Basics of Translator

Basics of Compiler

Definition

• A compiler is a complex software program (next to an operating system) that translates source code written in a high-level programming language into machine-readable code, such as assembly or executable files, through a series of structured phases.

Types of Compiler

There are several common compilers used for different purposes –

1. Single-Pass Compiler

• A single-pass compiler is a compiler that scans the entire source program only once and generates the target code in the same pass. It does lexical analysis, parsing, semantic analysis, and code generation in one traversal.
• A single-pass compiler is a compiler that processes the source code in one pass, meaning that each statement is read, analyzed, and translated into machine code immediately.
• It translates each statement as soon as it is read.
• This compiler is faster but cannot perform deep optimizations.
• This compiler uses less memory.
• This compiler works best for small/simple programming languages like early versions of Pascal or BASIC, Turbo Pascal, some simple assemblers, etc.

2. Multi-Pass Compiler

• This compiler processes the code in multiple passes (scanning, parsing, optimization, code generation).
• This compiler is slower but produces better optimized machine code.
• This compiler is used for modern programming languages.

3. Cross Compiler

• A Cross Compiler is a compiler that runs on one system but generates executable code for another system/architecture. 
• This compiler compiles code on one machine but generates an executable for another machine.
• This compiler is used in embedded systems development.
• For example, the GCC ARM cross-compiler is compiling on a Windows environment and generates code for ARM (Arduino, Raspberry Pi).
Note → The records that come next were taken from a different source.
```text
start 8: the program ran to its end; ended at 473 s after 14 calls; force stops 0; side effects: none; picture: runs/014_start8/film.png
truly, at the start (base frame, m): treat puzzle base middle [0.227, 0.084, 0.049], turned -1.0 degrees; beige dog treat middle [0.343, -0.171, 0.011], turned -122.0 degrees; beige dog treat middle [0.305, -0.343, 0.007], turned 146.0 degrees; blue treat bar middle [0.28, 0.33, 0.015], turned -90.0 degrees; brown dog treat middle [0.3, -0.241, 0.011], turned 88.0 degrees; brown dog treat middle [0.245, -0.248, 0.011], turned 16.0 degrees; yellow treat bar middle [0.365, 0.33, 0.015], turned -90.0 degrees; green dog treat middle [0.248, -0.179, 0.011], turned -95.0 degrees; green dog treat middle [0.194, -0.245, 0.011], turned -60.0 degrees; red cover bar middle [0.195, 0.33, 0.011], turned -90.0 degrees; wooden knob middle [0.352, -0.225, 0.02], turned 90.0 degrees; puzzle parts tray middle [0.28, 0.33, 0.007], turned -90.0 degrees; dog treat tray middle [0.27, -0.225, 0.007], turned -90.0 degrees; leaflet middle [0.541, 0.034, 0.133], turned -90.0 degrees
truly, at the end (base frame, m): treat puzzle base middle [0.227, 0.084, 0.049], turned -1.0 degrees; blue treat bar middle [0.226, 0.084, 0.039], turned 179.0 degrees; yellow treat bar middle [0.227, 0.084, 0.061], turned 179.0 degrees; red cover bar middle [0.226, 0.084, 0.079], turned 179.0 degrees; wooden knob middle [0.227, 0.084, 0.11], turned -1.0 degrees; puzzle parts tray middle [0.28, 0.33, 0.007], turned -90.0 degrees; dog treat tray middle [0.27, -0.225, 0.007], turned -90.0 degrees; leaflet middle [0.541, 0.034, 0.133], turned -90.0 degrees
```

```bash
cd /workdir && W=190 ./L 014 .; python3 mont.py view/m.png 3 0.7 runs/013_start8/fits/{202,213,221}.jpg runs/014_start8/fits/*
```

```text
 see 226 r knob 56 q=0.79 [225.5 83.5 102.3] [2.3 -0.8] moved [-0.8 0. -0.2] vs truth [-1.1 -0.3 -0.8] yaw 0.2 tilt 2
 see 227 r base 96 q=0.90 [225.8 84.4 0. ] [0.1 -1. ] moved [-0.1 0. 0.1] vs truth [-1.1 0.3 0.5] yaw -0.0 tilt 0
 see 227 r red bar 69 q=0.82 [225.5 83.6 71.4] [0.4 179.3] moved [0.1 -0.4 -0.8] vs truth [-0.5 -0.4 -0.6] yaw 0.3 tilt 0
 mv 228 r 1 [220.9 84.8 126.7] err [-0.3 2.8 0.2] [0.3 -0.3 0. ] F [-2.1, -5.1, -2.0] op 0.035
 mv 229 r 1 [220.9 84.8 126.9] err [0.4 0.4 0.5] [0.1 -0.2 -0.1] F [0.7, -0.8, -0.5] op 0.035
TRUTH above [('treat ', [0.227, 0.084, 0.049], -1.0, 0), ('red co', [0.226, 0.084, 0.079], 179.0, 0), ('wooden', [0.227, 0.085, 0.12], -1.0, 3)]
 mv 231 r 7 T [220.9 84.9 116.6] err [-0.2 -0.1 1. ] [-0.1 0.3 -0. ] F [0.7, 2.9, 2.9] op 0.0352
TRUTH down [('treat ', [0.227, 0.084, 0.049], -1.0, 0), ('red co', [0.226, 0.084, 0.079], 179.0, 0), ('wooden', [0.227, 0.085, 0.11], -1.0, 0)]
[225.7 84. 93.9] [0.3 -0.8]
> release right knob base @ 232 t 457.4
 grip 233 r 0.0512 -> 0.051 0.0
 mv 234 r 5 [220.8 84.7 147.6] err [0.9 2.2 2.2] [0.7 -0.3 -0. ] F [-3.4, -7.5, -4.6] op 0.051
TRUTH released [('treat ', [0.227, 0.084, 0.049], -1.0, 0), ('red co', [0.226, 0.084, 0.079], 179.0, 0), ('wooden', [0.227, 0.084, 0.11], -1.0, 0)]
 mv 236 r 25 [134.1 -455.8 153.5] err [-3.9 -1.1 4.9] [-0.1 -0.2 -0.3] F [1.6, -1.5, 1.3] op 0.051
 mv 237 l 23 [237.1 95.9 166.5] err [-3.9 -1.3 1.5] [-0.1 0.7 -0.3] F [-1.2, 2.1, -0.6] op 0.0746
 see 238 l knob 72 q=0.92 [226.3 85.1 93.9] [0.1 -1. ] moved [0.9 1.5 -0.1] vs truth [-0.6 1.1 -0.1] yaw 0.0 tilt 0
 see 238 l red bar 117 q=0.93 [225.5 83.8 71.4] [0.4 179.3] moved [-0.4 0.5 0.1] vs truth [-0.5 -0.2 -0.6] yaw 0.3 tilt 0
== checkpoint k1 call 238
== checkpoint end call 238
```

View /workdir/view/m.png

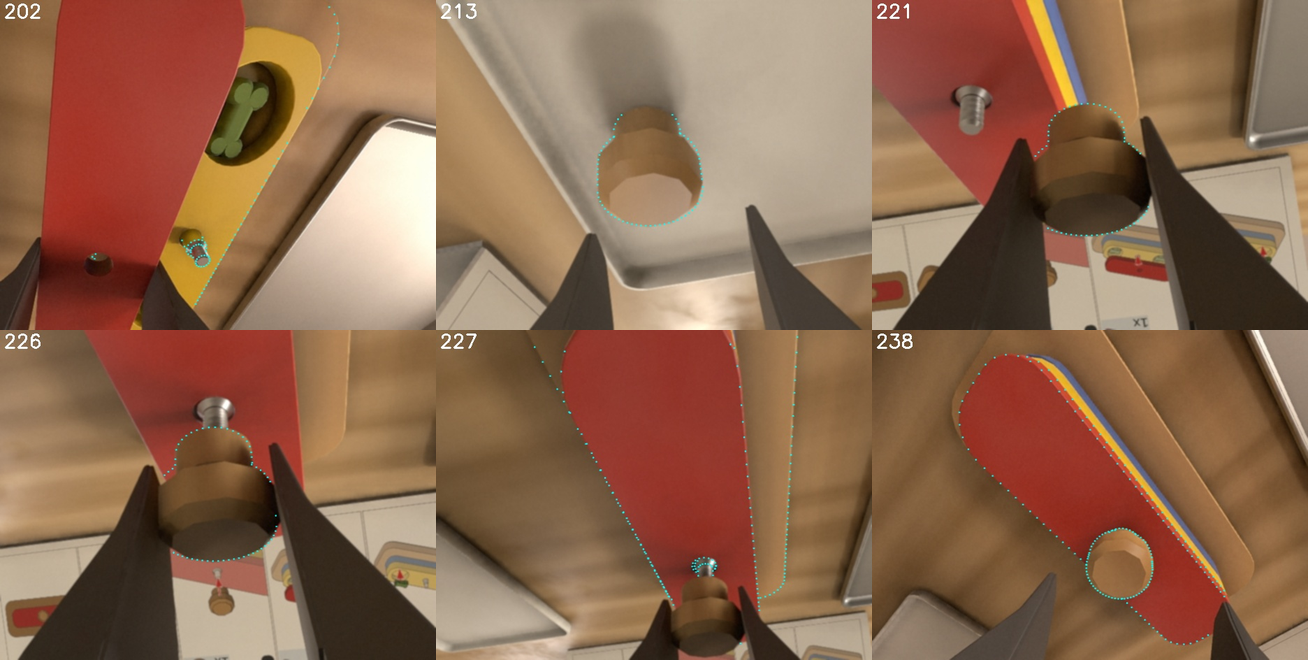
4. Just-In-Time (JIT) Compiler

• This compiler compiles code during runtime (not before execution).
• This compiler combines both interpretation + compilation.
• This compiler is used in Java (JVM), .NET CLR, Python PyPy, etc.

5. Ahead-of-Time (AOT) Compiler

• This compiler compiles code into machine code before execution, not at runtime.
• This compiler is used in C, C++, Rust, etc.
• This compiler has a Faster start-up time compared to JIT.

6. Source-to-Source Compiler (Transpiler)

• This compiler converts source code from one high-level language to another.
• For example:-
  • TypeScript → JavaScript
  • C → LLVM IR
  • Babel (ES6 → ES5)

7. Native Code Compiler

• This compiler generates native machine code for a specific OS/CPU.
• This compiler produces fast executables.
• This compiler is used in C/C++, Go, Rust, etc.

8. Bytecode Compiler

• This compiler converts source code into an intermediate form called bytecode.
• Bytecode is executed by a virtual machine (VM).
• This type of compiling is used in Java, Python (.pyc), Kotlin, Scala, etc.

9. Incremental Compiler

• This compiler recompiles only the modified parts of the program.
• This compiler speeds up development.
• This compiler is used in IDEs, modern build tools.

10. Interpreter-based Compiler (Hybrid Compiler)

• This compiler is a combination of a Compiler and an interpreter.
• For example: – Java, Python, MATLAB, etc.

11. Optimizing Compiler

• This compiler focuses on improving execution speed and reducing memory usage.

12. Decompiler

• This compiler converts machine code back to source code.
• This compiler is used in reverse engineering.

13. Cross-Platform Compiler

• A Cross-Platform Compiler produces programs/codes that can run on multiple platforms, usually by generating platform-independent code or bytecode.
• For example,
  • Java compiler (javac) generates bytecode that runs on any system with a JVM.
  • WebAssembly compilers (code runs on any browser or OS).
  • NET compiler (IL code runs on Windows, Linux, Mac).